- Katholi Location in Uttar Pradesh, India
- Coordinates: 27°04′42″N 78°52′09″E﻿ / ﻿27.0782°N 78.86916°E
- Country: India
- State: Uttar Pradesh
- District: Mainpuri
- Tehsil: Karhal

Area
- • Total: 1.31 km^{2} (0.51 sq mi)

Population (2011)
- • Total: 723
- • Density: 552/km^{2} (1,430/sq mi)
- Time zone: UTC+5:30 (IST)
- PIN: 205261

= Katholi =

Village in Uttar Pradesh, India

Katholi is a village in Barnahal block of Mainpuri district, Uttar Pradesh. As of 2011, it has a population of 723, in 142 households.

== Demographics ==
As of 2011, Katholi had a population of 723, in 142 households. This population was 54.1% male (391) and 45.9% female (332). The 0-6 age group numbered 51 (26 male and 25 female), or 7.1% of the total population. No residents were members of Scheduled Castes.
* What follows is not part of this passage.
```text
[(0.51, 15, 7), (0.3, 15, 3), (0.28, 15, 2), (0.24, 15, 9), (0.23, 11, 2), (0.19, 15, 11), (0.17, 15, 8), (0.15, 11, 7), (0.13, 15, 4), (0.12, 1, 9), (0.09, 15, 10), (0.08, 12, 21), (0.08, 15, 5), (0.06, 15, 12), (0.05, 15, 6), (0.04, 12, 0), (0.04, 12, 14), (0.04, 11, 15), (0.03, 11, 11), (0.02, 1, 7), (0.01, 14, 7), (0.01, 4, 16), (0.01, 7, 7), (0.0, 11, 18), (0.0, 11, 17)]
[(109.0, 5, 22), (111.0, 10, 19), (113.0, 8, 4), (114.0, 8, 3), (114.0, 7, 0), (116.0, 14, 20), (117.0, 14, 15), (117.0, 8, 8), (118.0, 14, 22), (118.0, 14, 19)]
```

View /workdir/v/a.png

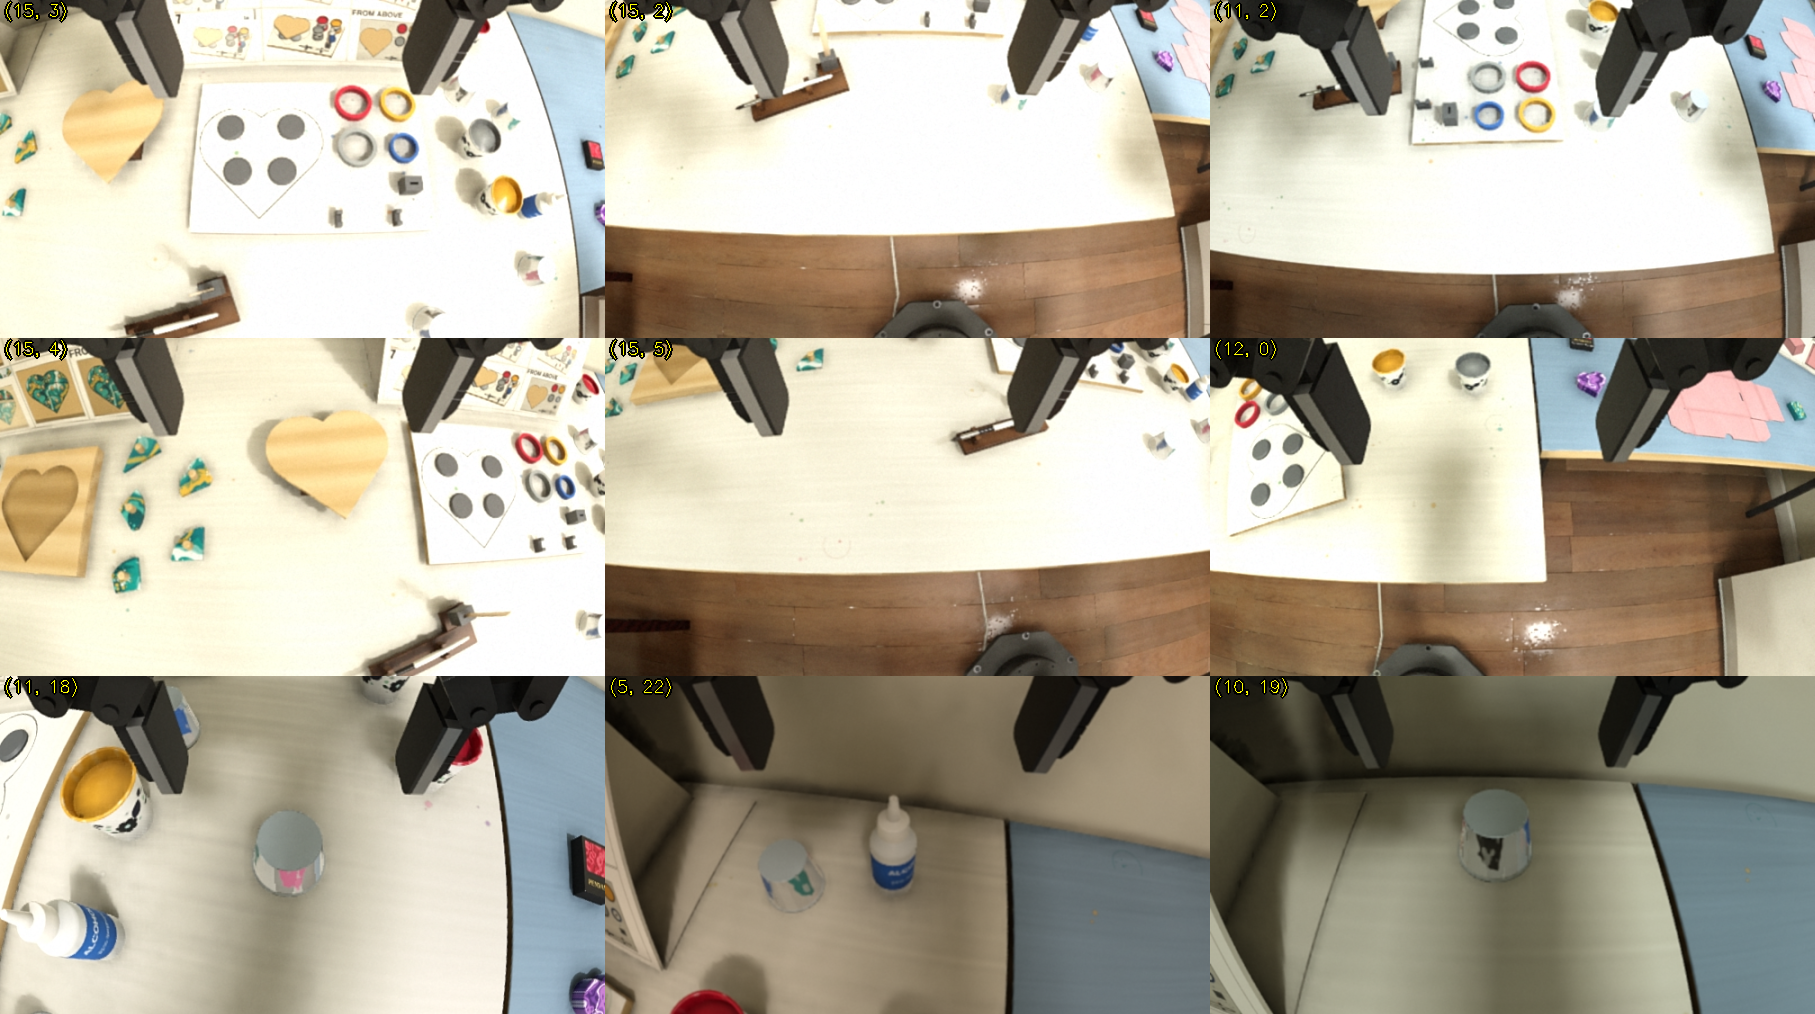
The 1961 census recorded Katholi as comprising 2 hamlets, with a total population of 365 people (187 male and 178 female), in 67 households and 46 physical houses. The area of the village was given as 326 acres.

== Infrastructure ==
As of 2011, Katholi had 1 primary school; it did not have any kind of healthcare facility. Drinking water was provided by well and hand pump; there were no public toilets. The village had a post office, as well as at least some access to electricity for all purposes. There was no public library. Streets were made of a mix of both kachcha and pakka materials.